Salivary cortisol samples were collected with salivettes (Sarstedt, Newton, NC). A dry dental roll was placed in the participant’s inner cheek for 2 min, and was then placed into a plastic vial. After collecting the morning samples, the salivettes were centrifuged at 2,500 rpm for 10 min, and saliva supernatant was then frozen at −70 °C until assayed. Samples were assayed for cortisol using an automated enzyme immunoassay (Tosoh AIA 600 II analyzer, Tosoh Bioscience, South San Francisco, CA) in the GCRC laboratory. The assay sensitivity was 0.02 μg/dl, interassay coefficient of variation was 11.2%, and intra-assay coefficient of variation was 8.2%. Each participant’s cortisol samples were completed in the same assay run.
The CAR is a rise in cortisol secretion from awakening to 30 min after awakening. The CAR was calculated by subtracting cortisol at awakening from cortisol at 30 min after awakening (27).

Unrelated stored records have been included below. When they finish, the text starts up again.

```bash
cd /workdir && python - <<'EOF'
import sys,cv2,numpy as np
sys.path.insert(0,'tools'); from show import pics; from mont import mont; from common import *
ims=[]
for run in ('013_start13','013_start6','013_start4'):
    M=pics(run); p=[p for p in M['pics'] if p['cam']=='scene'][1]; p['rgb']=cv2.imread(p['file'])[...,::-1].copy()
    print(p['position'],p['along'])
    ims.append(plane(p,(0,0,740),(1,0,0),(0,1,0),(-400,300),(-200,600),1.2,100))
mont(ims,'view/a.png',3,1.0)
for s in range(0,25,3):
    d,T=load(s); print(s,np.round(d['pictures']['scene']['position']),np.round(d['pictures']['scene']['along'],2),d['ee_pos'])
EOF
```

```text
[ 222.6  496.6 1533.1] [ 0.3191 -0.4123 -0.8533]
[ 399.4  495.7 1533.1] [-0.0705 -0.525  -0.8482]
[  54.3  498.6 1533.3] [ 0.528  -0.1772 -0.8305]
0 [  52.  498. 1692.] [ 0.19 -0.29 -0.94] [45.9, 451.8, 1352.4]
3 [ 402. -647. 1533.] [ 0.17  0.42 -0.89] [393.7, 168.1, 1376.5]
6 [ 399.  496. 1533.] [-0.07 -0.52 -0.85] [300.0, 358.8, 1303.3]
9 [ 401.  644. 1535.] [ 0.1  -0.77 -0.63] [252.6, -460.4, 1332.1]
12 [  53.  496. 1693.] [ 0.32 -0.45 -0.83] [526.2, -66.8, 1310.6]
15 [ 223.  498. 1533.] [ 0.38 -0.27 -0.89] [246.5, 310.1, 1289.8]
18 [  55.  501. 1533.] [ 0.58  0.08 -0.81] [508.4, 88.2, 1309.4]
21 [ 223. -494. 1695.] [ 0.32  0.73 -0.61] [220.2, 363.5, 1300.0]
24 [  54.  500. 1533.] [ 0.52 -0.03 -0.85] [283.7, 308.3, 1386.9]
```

Negative life events were measured using a life events checklist developed for and validated in multiethnic urban adolescent children (28). This checklist measures four domains of negative life events using four subscales (example items in parentheses): school (argued with a teacher, had to study for a big test, got into a fight at school), family (family member lost a job, was ignored by my family, parents fought with each other), personal (got sick, lost something or had something stolen, someone insulted me or my family), and peer (argued with friends, someone threatened to beat me up, friend moved). For each item of the scale, the participant was instructed to check if the event had occurred in the past 6 months. School, family, personal, and peer-related scales contained 7, 19, 13, and 16 items, respectively. Items of the scale were summed for each domain and for the total score.
Analytic technique
The primary dependent variables in these analyses were VAT and SAT. The primary interest was to examine the relationships between negative life events, CAR, VAT, and SAT. A natural log transformation was used to normalize the distribution of VAT and SAT, which are referred to as log VAT and log SAT in all analyses, unless otherwise specifted. Bivariate associations were examined, followed by hierarchical regression to determine whether negative life events and CAR were independent or interactive in their prediction of current log VAT and log SAT. Tanner stage, and percent body fat were entered as control variables. We controlled for percent body fat in order to examine the effect of negative life events on log VAT and log SAT, irrespective of total body fat. To characterize the relationship between negative life events, the CAR, and adiposity, we used percent body fat as a dependent variable, controlling for Tanner stage and total abdominal adiposity, as measured by SAT and VAT combined (29). This allowed us to examine the effect of negative life events on peripheral body fat (i.e., percent body fat, after controlling for total abdominal fat). All continuous independent variables were normally distributed. Variables used to create interaction terms were standardized, and the cross-product terms were created using standardized values (30).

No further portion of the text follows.